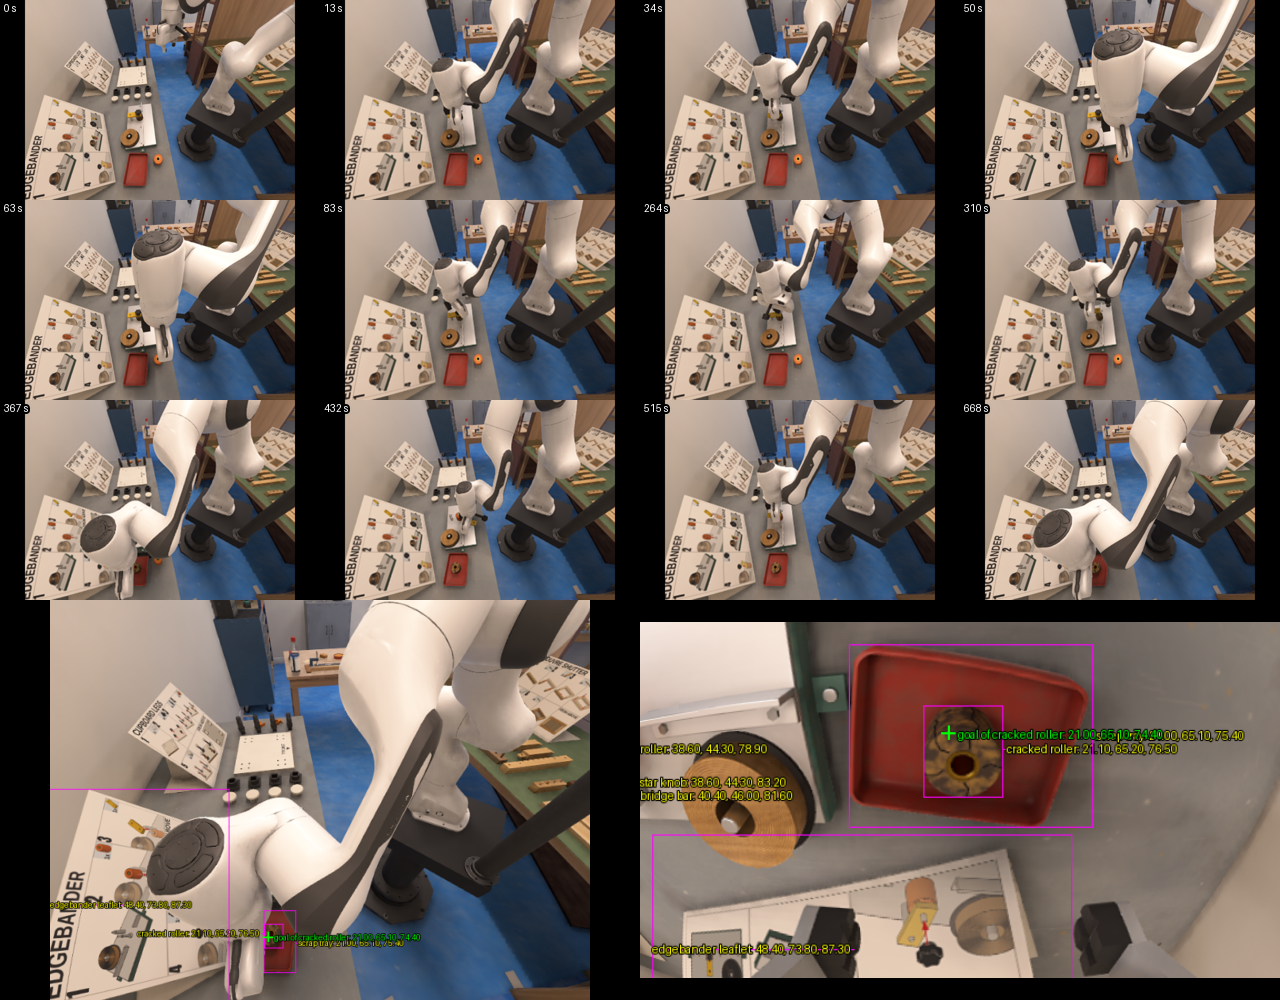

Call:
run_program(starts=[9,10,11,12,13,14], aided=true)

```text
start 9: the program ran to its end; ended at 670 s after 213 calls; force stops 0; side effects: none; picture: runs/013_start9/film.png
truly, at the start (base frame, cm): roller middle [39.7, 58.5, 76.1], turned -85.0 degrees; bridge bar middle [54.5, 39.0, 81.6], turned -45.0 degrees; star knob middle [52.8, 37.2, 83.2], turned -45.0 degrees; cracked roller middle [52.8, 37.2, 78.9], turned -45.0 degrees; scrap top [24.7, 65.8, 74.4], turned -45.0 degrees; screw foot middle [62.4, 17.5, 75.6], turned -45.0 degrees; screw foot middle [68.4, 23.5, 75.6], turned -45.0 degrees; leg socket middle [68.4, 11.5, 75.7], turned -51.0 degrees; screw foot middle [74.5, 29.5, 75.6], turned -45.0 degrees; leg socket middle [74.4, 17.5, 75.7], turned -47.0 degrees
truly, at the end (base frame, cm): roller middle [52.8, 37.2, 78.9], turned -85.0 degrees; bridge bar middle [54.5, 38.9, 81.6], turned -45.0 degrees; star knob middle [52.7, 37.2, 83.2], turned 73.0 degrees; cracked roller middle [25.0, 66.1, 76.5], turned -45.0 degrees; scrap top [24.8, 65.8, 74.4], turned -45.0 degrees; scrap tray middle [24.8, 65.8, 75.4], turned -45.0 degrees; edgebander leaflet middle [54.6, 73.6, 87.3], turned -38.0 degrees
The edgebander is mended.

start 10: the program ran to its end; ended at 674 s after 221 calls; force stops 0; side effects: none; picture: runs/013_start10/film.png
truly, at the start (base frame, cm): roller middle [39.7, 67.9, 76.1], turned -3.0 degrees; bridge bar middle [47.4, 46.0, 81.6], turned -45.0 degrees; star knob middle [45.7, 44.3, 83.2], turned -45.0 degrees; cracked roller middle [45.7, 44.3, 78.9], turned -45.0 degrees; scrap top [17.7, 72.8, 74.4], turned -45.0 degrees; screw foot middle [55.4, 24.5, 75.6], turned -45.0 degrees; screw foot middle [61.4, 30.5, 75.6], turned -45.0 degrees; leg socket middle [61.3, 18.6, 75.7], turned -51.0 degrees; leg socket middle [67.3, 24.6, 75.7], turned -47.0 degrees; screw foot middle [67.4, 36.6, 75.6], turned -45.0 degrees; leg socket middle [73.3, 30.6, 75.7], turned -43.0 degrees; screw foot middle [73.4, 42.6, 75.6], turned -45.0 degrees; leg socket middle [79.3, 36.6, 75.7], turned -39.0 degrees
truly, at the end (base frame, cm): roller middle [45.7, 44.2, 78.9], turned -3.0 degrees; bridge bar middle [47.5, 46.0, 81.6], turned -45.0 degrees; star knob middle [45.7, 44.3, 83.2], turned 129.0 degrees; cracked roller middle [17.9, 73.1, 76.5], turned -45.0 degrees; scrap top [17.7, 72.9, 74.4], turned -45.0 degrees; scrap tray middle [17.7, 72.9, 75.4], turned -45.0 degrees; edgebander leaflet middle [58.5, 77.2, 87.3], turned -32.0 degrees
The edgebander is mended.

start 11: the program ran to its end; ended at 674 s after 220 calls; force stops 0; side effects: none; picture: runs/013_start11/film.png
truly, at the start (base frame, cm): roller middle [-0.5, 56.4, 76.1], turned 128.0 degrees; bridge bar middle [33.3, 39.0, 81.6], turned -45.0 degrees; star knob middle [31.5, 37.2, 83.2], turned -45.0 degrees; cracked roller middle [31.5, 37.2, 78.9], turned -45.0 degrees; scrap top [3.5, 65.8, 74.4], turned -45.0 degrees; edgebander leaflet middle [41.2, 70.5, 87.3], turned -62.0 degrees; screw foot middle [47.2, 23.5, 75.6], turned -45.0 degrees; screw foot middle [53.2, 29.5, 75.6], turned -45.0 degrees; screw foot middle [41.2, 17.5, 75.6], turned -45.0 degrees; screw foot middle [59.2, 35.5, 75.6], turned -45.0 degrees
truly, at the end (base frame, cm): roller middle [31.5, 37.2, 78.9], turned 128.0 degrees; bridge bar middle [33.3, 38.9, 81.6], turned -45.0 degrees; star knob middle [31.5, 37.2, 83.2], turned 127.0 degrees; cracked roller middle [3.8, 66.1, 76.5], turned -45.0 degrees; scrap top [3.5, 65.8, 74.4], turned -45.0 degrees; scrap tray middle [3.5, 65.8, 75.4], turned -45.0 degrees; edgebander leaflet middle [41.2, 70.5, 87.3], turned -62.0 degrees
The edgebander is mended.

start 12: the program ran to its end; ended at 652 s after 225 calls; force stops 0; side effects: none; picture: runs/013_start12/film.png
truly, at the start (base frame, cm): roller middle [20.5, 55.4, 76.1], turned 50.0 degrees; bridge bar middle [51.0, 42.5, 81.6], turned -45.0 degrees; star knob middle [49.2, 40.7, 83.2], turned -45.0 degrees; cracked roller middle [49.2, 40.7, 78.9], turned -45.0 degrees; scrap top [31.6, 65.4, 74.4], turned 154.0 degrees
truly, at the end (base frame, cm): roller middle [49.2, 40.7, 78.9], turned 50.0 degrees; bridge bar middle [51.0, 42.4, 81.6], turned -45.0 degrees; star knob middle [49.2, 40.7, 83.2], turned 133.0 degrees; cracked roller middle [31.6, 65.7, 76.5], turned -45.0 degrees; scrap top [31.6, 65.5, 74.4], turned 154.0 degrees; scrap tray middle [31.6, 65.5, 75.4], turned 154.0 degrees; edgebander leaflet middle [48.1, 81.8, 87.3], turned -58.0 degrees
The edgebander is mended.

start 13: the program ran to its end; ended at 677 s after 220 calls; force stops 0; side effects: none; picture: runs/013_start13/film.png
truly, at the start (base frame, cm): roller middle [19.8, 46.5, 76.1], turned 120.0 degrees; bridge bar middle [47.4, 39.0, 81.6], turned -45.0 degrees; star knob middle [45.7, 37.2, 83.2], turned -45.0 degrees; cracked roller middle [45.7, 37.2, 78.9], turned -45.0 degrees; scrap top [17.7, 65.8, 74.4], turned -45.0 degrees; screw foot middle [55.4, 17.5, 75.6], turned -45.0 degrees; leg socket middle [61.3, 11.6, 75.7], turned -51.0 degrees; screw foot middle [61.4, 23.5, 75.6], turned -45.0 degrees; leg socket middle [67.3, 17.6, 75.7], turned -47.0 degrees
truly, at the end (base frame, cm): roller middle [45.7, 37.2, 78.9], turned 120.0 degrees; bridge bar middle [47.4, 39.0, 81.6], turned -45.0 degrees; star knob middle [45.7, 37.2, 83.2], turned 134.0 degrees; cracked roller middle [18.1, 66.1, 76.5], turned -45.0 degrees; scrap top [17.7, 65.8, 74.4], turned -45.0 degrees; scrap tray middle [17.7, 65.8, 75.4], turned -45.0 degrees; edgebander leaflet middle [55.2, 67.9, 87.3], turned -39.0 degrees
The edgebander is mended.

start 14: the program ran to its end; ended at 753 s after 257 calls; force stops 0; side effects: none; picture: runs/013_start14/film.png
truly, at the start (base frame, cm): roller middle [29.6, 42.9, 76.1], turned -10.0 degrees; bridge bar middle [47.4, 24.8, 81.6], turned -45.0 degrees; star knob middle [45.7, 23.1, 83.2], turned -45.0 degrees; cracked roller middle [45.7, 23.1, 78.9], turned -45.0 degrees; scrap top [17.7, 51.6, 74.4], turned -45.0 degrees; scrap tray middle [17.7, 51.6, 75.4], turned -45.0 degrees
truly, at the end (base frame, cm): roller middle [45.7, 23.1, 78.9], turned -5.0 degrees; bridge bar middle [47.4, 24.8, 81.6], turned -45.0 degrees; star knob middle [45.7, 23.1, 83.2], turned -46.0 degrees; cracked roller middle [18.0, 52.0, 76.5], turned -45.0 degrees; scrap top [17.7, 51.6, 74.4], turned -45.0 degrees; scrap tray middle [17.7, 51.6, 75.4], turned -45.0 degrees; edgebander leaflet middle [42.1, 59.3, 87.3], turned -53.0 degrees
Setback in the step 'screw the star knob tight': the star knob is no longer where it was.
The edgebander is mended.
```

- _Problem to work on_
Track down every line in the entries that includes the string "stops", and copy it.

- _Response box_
start 9: the program ran to its end; ended at 670 s after 213 calls; force stops 0; side effects: none; picture: runs/013_start9/film.png
start 10: the program ran to its end; ended at 674 s after 221 calls; force stops 0; side effects: none; picture: runs/013_start10/film.png
start 11: the program ran to its end; ended at 674 s after 220 calls; force stops 0; side effects: none; picture: runs/013_start11/film.png
start 12: the program ran to its end; ended at 652 s after 225 calls; force stops 0; side effects: none; picture: runs/013_start12/film.png
start 13: the program ran to its end; ended at 677 s after 220 calls; force stops 0; side effects: none; picture: runs/013_start13/film.png
start 14: the program ran to its end; ended at 753 s after 257 calls; force stops 0; side effects: none; picture: runs/013_start14/film.png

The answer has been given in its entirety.